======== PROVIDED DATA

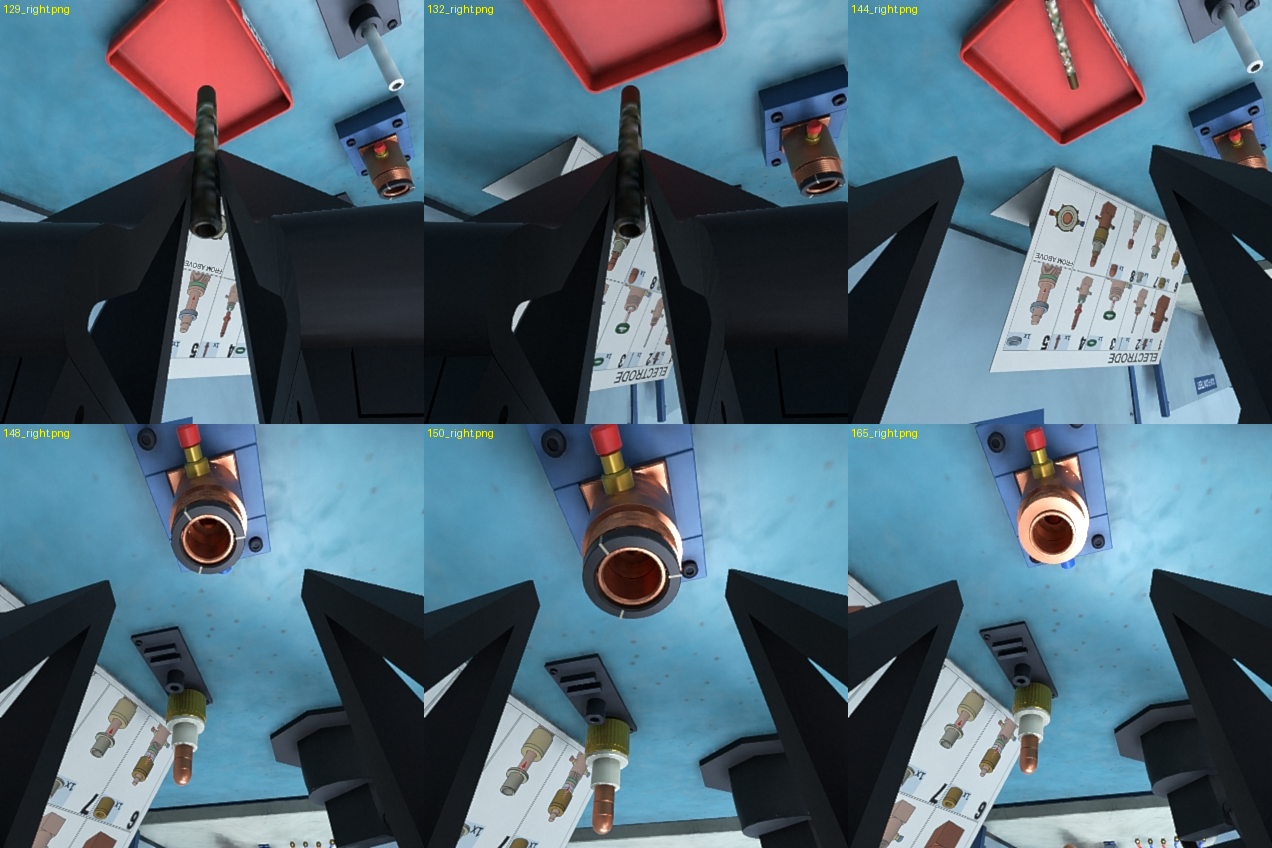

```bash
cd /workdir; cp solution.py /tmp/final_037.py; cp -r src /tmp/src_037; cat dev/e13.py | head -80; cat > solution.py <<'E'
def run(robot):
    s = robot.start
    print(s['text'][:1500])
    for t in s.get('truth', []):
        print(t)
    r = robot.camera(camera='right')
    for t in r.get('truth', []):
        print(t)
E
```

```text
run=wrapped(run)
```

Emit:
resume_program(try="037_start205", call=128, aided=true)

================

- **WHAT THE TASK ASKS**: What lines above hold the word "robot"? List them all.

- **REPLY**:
def run(robot):
    s = robot.start
    r = robot.camera(camera='right')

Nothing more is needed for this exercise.